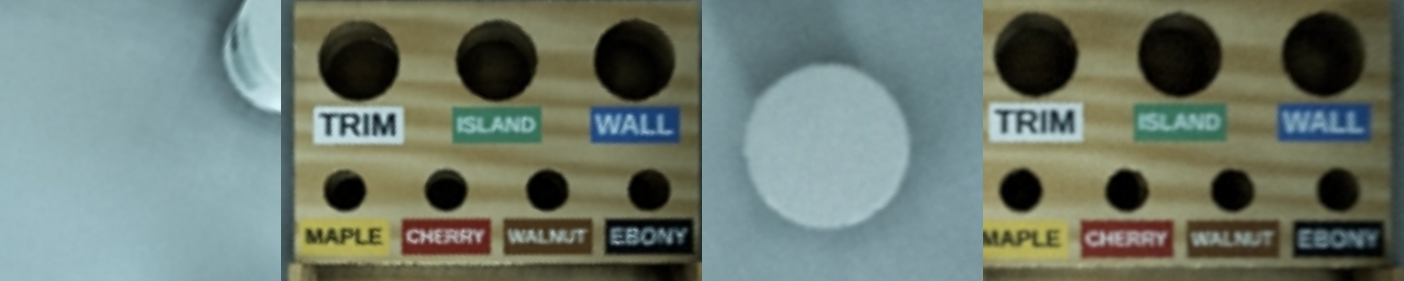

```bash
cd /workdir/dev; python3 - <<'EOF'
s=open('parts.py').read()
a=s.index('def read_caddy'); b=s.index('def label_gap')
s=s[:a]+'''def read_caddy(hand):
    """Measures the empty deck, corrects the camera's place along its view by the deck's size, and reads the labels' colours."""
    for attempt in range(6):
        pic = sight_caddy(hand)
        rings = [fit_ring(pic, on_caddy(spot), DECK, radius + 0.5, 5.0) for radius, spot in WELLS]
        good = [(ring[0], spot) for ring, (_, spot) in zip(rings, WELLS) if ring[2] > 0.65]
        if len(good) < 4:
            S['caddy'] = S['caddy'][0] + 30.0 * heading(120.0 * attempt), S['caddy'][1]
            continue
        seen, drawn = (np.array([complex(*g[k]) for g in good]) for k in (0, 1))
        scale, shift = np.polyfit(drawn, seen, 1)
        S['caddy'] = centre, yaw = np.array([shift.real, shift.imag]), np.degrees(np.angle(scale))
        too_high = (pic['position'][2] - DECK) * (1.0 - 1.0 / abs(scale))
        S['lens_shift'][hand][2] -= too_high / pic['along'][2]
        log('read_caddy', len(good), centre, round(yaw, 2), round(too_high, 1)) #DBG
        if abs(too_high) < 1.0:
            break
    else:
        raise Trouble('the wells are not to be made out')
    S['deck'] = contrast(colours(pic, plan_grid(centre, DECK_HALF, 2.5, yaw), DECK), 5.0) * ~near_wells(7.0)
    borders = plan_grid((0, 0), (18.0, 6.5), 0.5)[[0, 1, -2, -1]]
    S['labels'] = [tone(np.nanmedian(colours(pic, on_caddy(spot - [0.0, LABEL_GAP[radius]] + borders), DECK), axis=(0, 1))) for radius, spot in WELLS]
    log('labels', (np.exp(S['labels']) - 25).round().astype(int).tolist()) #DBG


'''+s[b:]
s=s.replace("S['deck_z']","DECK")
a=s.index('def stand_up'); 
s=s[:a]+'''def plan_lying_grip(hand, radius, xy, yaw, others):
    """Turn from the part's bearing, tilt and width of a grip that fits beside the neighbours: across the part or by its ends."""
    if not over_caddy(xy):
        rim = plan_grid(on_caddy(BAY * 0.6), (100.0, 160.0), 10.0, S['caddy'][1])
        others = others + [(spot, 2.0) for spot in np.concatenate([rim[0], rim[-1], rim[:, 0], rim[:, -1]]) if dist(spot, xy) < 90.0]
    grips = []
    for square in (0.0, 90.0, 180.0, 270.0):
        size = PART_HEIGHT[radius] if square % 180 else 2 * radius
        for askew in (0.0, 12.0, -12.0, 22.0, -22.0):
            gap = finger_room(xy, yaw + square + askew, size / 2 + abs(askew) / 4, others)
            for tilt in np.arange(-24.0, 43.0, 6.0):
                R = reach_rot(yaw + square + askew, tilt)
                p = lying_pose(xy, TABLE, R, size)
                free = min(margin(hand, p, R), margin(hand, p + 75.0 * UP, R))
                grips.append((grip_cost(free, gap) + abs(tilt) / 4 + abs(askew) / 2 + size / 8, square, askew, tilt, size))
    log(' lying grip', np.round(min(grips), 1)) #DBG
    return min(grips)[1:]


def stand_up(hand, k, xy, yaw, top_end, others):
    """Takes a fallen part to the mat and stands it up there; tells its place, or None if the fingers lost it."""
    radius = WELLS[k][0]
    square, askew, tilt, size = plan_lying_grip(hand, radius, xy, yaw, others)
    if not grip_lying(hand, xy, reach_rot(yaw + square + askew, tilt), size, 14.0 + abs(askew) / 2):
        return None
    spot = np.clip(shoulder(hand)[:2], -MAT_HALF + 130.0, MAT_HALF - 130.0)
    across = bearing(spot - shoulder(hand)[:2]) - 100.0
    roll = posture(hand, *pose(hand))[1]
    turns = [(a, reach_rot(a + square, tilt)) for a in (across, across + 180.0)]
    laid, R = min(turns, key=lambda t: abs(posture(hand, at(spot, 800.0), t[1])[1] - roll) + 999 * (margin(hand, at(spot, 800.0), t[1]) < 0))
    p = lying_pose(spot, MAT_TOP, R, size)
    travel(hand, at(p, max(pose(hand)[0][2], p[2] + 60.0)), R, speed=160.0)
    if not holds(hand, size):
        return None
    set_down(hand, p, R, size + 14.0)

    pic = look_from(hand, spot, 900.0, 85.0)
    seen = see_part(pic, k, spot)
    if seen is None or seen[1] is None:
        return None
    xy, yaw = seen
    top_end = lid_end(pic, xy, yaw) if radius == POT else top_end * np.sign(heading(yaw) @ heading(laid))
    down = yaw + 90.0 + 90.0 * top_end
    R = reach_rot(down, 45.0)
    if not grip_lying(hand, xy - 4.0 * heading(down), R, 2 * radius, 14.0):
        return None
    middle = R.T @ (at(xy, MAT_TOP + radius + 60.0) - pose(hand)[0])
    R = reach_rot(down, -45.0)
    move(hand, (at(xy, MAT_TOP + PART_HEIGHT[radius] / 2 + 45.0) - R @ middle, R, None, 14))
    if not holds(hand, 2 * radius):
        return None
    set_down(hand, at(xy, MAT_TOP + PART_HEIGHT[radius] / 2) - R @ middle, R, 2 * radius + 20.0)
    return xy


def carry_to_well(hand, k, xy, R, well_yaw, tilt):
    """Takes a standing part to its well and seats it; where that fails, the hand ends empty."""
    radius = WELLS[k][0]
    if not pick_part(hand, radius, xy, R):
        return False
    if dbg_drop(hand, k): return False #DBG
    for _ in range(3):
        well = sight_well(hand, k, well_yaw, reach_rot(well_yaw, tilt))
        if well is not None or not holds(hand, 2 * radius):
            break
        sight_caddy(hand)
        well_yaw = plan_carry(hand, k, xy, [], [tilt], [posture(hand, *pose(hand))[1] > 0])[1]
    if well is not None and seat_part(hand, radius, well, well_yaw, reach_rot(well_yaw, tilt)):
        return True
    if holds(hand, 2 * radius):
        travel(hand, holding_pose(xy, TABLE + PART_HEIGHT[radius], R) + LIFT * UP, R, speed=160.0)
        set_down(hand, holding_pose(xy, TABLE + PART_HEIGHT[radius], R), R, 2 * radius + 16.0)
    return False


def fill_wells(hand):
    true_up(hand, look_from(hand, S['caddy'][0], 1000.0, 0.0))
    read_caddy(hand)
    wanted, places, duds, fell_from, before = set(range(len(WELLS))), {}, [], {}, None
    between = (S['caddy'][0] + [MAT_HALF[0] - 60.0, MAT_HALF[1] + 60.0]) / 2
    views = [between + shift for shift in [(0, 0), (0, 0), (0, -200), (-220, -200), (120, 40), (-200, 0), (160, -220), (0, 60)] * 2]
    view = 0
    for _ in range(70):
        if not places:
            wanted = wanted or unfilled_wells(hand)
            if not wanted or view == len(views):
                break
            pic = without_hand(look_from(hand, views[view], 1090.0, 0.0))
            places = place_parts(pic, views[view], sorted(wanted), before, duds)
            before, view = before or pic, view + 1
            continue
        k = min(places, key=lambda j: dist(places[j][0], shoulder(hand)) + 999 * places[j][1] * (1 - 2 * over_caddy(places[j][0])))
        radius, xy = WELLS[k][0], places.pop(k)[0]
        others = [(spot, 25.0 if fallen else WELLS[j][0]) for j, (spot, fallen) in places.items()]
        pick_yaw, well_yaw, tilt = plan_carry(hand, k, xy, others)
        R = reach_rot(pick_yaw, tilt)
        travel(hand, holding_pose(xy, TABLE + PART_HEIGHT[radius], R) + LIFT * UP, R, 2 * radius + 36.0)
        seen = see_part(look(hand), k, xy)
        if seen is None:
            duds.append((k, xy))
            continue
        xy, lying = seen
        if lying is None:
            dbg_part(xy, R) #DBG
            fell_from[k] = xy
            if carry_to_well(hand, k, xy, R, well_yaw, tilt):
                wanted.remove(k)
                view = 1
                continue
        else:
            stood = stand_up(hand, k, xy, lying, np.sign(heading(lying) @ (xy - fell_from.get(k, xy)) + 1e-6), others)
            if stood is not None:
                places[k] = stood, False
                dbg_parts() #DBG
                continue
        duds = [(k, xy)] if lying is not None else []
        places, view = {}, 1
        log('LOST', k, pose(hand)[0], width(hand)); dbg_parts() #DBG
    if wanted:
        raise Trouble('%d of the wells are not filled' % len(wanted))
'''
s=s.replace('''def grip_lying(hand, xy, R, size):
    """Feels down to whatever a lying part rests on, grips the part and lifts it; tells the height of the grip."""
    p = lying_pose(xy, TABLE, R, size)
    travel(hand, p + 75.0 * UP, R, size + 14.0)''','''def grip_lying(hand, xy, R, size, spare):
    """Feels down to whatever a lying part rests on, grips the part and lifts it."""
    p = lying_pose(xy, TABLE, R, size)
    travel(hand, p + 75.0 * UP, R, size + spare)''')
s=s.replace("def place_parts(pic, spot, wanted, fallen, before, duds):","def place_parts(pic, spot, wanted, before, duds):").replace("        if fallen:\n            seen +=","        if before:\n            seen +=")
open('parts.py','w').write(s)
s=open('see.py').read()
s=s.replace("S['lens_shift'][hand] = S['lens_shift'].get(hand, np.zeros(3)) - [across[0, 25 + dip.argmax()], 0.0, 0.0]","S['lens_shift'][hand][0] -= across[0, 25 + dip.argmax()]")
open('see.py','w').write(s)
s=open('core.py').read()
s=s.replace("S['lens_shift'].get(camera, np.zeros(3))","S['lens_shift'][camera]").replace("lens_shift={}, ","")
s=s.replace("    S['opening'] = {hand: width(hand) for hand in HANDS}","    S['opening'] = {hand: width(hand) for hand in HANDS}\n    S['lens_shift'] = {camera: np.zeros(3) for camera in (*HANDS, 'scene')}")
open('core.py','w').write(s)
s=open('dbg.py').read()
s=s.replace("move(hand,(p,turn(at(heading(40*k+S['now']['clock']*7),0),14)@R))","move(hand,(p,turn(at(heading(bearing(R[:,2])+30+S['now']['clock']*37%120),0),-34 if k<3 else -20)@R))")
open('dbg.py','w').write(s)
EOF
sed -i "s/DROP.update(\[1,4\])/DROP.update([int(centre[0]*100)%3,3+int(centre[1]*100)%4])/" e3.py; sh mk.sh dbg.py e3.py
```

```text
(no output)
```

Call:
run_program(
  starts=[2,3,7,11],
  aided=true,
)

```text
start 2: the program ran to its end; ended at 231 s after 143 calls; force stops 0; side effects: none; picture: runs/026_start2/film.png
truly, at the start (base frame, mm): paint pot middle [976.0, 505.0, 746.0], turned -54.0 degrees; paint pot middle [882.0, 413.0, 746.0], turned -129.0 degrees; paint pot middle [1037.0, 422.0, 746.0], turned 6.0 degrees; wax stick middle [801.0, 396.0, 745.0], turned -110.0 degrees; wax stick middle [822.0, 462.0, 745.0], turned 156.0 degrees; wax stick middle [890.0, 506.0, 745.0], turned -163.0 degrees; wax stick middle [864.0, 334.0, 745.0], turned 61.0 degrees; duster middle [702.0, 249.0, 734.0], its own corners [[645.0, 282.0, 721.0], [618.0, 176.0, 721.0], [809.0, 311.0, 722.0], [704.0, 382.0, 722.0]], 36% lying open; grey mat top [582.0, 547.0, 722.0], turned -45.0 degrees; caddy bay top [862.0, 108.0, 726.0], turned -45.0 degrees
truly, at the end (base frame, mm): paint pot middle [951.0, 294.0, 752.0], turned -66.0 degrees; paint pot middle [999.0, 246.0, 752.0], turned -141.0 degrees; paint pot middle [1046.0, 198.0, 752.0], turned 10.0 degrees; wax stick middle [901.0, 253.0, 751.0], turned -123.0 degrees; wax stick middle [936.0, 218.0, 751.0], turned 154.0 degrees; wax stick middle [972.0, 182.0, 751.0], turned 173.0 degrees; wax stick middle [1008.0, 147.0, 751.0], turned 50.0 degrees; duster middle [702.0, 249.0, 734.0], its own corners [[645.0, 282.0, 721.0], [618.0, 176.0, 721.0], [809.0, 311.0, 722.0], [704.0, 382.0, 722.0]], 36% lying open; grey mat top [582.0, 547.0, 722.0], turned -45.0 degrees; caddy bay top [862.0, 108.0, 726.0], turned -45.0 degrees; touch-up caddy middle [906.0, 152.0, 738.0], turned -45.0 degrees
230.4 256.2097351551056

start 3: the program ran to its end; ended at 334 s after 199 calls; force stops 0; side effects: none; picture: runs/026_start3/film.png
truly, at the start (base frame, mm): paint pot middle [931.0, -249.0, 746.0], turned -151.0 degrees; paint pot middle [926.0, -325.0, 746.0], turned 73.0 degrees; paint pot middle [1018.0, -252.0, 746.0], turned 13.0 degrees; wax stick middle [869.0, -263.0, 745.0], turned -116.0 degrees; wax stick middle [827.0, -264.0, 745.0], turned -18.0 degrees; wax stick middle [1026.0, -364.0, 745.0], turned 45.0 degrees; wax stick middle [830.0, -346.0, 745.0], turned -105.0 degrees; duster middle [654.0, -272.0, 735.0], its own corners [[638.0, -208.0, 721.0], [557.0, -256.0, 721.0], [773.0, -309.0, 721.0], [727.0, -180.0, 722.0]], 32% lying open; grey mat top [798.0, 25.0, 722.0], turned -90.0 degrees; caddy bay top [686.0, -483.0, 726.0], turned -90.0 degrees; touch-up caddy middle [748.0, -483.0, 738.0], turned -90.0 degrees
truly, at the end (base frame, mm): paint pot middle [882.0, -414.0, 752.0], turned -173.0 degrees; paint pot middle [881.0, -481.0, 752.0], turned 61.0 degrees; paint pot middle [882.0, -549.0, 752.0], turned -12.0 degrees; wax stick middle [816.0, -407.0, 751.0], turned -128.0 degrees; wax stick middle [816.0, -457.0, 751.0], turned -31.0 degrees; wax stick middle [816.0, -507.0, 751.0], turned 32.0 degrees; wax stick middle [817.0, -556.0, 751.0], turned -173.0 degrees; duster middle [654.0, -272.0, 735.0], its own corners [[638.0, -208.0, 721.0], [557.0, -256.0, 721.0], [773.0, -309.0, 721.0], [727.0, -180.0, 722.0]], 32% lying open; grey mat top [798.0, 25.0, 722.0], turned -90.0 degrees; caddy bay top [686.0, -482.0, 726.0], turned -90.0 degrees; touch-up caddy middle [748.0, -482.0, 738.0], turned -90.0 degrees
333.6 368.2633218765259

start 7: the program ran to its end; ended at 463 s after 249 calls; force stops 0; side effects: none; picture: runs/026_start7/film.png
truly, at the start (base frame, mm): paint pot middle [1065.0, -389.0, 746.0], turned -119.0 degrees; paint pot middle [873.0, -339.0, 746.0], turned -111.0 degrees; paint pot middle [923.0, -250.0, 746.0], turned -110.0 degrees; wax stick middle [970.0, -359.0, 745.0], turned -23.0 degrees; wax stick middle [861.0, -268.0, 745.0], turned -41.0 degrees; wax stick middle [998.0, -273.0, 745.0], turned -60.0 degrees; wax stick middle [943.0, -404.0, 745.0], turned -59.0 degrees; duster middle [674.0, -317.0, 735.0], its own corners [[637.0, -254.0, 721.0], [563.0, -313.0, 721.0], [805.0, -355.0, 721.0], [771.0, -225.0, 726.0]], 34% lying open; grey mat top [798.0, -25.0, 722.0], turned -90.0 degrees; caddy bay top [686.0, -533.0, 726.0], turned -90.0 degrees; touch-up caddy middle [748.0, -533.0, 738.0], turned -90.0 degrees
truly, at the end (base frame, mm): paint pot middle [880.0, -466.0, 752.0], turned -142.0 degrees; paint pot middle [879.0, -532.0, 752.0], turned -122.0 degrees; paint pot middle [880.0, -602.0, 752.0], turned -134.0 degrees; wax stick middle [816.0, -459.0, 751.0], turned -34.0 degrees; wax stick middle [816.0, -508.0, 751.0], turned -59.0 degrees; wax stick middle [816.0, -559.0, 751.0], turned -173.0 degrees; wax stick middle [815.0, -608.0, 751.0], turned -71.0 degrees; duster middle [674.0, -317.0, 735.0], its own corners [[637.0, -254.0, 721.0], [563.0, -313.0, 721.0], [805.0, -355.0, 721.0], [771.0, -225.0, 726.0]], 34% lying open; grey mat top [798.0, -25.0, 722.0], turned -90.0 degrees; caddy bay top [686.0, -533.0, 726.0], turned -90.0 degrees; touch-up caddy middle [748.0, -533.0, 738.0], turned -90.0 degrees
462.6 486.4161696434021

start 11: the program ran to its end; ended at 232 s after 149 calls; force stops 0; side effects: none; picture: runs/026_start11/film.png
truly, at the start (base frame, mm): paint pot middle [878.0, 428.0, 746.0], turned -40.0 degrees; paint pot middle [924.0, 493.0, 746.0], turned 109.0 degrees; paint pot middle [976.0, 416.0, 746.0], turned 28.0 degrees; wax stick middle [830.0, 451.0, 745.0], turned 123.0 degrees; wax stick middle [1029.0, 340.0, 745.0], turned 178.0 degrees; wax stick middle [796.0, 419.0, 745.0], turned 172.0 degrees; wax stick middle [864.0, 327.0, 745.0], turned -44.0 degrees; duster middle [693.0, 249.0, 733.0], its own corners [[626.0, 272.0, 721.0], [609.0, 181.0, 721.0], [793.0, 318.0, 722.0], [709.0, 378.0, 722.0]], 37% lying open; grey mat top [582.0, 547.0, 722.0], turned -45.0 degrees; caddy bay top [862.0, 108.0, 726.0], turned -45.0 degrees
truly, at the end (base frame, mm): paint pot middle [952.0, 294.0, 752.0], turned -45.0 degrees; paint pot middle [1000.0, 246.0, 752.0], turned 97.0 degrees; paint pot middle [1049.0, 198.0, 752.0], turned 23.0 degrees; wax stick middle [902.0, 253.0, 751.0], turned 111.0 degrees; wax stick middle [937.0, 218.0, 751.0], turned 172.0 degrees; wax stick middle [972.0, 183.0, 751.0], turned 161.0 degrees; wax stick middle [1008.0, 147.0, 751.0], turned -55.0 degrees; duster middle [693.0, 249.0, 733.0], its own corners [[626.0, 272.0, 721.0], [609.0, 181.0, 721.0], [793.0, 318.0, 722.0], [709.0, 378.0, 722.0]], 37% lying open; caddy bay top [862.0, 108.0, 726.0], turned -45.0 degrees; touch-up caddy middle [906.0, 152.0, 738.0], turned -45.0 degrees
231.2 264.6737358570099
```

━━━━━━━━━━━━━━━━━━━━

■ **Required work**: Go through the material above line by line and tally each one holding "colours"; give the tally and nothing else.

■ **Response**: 3